Orlen não a questionou e deixou o homem ir, que se soltou dele e saiu andando irritado a passos apressados.
Assim que a situação se apaziguou, um silêncio tomou conta do ambiente e alguns minutos se passaram sem que ninguém dissesse alguma coisa. Até que Lynn falou:
— Obrigada por me defenderem.
Ela sorriu, agradecida.
— Não precisa agradecer, aquele idiota já estava me irritando — respondeu Travok.
— Senhorita Lynn, todos aqui reconhecemos os seus esforços, confiamos em você — falou Eitan, um homem simples de cabelos escuros e olhos castanhos. — Minha esposa e minha filha ainda estão lá fora, mas eu confio no trabalho dos cavaleiros e sei que elas ficarão em segurança.
— Não sabia que tinha uma esposa e uma filha. Como se chama a sua filha? Quantos anos ela tem? — Ela quis saber.
— Leah. Ela se chama Leah. Ela tem 5 anos… ela é adorável, seus cabelos ruivos me lembram sua mãe — Ele abriu um pequeno sorriso descontraído.
— Imagino que ela deve ser tudo pra você. Eu tenho certeza que ela e a sua esposa ficaram bem quando tudo acabar, e você poderá recebê-las com um abraço cheio de amor.
— Não se preocupe, minha filha te agradecerá pessoalmente quando a ver — disse ele.
Orlen estava inquieto, andando de um lado para o outro enquanto tentava pensar em algo.
— No que está pensando? — perguntou Lynn.
— O que fazemos agora? Ficaremos parados aqui esperando que as coisas lá fora se acalmem? Não queria dizer isso, mas aquele homem tinha razão… não estamos seguros aqui.
— É o melhor que podemos fazer Orlen, e você sabe disso — respondeu Lynn, emitindo paz e calmaria.
— Fique de olho nas pessoas aqui, ficarei de olho naquele homem, só por precaução.
— Espere… algo não está certo… o banheiro é no andar de cima… para onde ele foi então? — perguntou Lynn pensativa.
— A saída dos fundos! — falaram quase que simultaneamente.
Orlen correu o mais desesperado possível, e quando chegou à porta dos fundos viu que ela estava escancarada, o que encontrou lá fora não era o que esperava encontrar…

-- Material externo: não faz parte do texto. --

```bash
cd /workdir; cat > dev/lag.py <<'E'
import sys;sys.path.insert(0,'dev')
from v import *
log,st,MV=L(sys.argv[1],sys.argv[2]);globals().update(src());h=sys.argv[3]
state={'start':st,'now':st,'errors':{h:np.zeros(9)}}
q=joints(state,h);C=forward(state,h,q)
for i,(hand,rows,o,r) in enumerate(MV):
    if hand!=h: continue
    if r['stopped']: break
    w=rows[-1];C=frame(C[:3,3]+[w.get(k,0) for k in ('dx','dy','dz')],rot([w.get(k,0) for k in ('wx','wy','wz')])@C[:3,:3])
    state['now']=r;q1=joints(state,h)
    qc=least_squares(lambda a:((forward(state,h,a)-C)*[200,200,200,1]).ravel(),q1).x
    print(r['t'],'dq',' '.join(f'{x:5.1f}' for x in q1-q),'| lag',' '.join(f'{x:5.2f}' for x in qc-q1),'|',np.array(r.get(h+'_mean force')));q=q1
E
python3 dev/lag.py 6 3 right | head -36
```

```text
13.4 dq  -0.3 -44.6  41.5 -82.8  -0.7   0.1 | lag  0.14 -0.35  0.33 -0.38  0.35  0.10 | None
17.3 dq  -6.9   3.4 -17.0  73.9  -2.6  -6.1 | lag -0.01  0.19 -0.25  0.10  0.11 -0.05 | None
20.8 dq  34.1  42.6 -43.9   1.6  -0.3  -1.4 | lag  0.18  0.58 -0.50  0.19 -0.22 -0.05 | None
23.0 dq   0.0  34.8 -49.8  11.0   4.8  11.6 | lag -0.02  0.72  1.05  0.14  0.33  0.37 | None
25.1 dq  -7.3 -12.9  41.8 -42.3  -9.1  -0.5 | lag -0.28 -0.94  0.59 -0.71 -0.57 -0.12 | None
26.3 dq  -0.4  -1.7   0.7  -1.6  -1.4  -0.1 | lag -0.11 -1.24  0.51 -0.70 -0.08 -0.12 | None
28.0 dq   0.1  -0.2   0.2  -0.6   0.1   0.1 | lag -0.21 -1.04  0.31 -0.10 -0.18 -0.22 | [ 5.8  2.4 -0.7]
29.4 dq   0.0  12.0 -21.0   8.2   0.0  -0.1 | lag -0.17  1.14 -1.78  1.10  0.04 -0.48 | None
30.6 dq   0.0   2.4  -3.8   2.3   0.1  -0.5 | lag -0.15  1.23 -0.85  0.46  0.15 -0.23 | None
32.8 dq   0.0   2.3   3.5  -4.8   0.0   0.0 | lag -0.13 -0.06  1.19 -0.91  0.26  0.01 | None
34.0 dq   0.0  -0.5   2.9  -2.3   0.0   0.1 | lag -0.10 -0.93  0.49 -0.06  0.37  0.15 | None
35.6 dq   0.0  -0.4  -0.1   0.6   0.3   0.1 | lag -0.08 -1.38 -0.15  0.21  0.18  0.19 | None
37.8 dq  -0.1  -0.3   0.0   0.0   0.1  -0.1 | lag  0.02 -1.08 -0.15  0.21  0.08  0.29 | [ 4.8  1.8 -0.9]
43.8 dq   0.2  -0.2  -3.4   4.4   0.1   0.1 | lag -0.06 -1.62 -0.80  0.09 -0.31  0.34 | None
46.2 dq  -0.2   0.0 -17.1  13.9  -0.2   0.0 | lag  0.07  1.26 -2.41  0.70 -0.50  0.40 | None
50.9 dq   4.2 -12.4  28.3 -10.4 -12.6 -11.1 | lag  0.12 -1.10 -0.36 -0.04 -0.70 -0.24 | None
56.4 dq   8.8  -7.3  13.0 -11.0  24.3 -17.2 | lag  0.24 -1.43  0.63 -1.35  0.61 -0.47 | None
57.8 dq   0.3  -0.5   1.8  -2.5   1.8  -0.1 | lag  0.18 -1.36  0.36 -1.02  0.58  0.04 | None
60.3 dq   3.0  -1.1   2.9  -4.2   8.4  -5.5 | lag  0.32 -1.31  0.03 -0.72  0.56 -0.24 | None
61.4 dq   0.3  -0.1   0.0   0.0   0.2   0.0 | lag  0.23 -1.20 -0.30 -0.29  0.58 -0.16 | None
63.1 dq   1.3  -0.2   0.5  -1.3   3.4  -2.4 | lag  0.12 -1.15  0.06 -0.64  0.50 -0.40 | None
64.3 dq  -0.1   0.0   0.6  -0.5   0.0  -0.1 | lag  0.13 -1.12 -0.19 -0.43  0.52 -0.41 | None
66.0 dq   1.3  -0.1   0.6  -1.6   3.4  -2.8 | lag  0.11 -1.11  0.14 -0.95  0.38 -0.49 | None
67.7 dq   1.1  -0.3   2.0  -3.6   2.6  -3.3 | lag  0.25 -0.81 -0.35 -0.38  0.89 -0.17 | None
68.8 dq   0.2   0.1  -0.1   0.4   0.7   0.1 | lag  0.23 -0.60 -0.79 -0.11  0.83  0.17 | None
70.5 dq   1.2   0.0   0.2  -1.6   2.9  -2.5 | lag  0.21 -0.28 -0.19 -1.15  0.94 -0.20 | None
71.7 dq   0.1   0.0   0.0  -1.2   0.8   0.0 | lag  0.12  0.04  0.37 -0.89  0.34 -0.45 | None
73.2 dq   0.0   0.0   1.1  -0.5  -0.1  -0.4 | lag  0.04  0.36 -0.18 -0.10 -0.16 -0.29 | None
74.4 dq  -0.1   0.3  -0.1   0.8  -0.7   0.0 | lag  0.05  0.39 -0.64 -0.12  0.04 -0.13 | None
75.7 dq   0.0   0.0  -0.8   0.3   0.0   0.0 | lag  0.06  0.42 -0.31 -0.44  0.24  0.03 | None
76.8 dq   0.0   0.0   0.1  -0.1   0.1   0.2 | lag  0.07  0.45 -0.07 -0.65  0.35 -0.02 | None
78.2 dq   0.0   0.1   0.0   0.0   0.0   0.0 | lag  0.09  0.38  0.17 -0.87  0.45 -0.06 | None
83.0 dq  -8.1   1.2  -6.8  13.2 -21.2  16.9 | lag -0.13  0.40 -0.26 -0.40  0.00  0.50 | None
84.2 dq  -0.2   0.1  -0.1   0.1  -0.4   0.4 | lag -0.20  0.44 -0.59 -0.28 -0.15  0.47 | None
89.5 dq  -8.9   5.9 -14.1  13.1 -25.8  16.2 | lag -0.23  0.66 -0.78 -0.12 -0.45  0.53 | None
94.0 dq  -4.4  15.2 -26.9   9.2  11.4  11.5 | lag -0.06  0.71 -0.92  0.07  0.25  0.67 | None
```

Um demônio magro e de fisionomia alta, com braços largos e dedos finos como alfinetes. O homem se encontrava paralisado frente a criatura, pensou em correr, mas suas pernas não se moviam, era tarde demais, sabia que iria morrer.
— O que está fazendo?! Saia daí de uma vez! Se mova! — gritou Orlen, mas o homem não se moveu.
Quando estamos perto da morte, não conseguimos pensar em nada, nada além de arrependimento. O sentimento de ter feito a escolha errada e de estar pagando pelos próprios erros, isso é a vida. Vivemos uma vida de erros e arrependimentos a todo momento, e quando chegamos ao fim dela, queremos voltar no tempo, mas não podemos.
A imperfeição da vida humana é o que a torna bela, somos imprevisíveis e ao mesmo tempo frágeis, tão frágeis como uma folha de papel, que quando arrancada de um caderno, não deixa de ser o que é, ainda que parte dela tenha sido deixada para trás.
Com seus dedos longos e finos, a criatura segurou o homem com delicadeza, quase como se estivesse em um banquete. Mesmo que o que estivesse vendo à sua frente fosse um demônio, parte do que era antes disso ainda continuava ali. Ele o levou até sua boca com seus dentes afiados e pontudos e o devorou na frente de Orlen, saboreando-o a cada centímetro.
Os gritos de agonia e dor eram como música para os ouvidos do demônio, que mesmo depois de devorar aquele homem, parecia com ainda mais fome.
“Cruel… muito cruel…” — pensou Orlen, seu estômago se embrulhando.
Do alto do saguão principal, o teto de vidro foi rompido, espalhando pequenos cactos de vidro para todas as direções daquele cômodo, o que fez os moradores protegerem suas cabeças para que não fossem atingidos.
As luzes se apagaram, e então algo se revelou saindo do teto.
Os moradores entraram em pânico e começaram a gritar assustados, sem entender exatamente o que estava acontecendo. Com todo o barulho acontecendo, as crianças menores começaram a chorar e suas mães as abraçaram na tentativa de as acalmarem.
— Corram para os quartos, vamos! — ordenou Lynn, antes mesmo que o pior acontecesse.
— Façam o que ela disse! — disse um dos moradores.
O que se revelou então… nada mais era do um demônio bestial de cor vermelha, que diferente dos outros, este tinha uma forma quadrúpede e em sua cabeça apenas um único chifre. A criatura rosnava como um cão feroz, babando de raiva feito uma besta.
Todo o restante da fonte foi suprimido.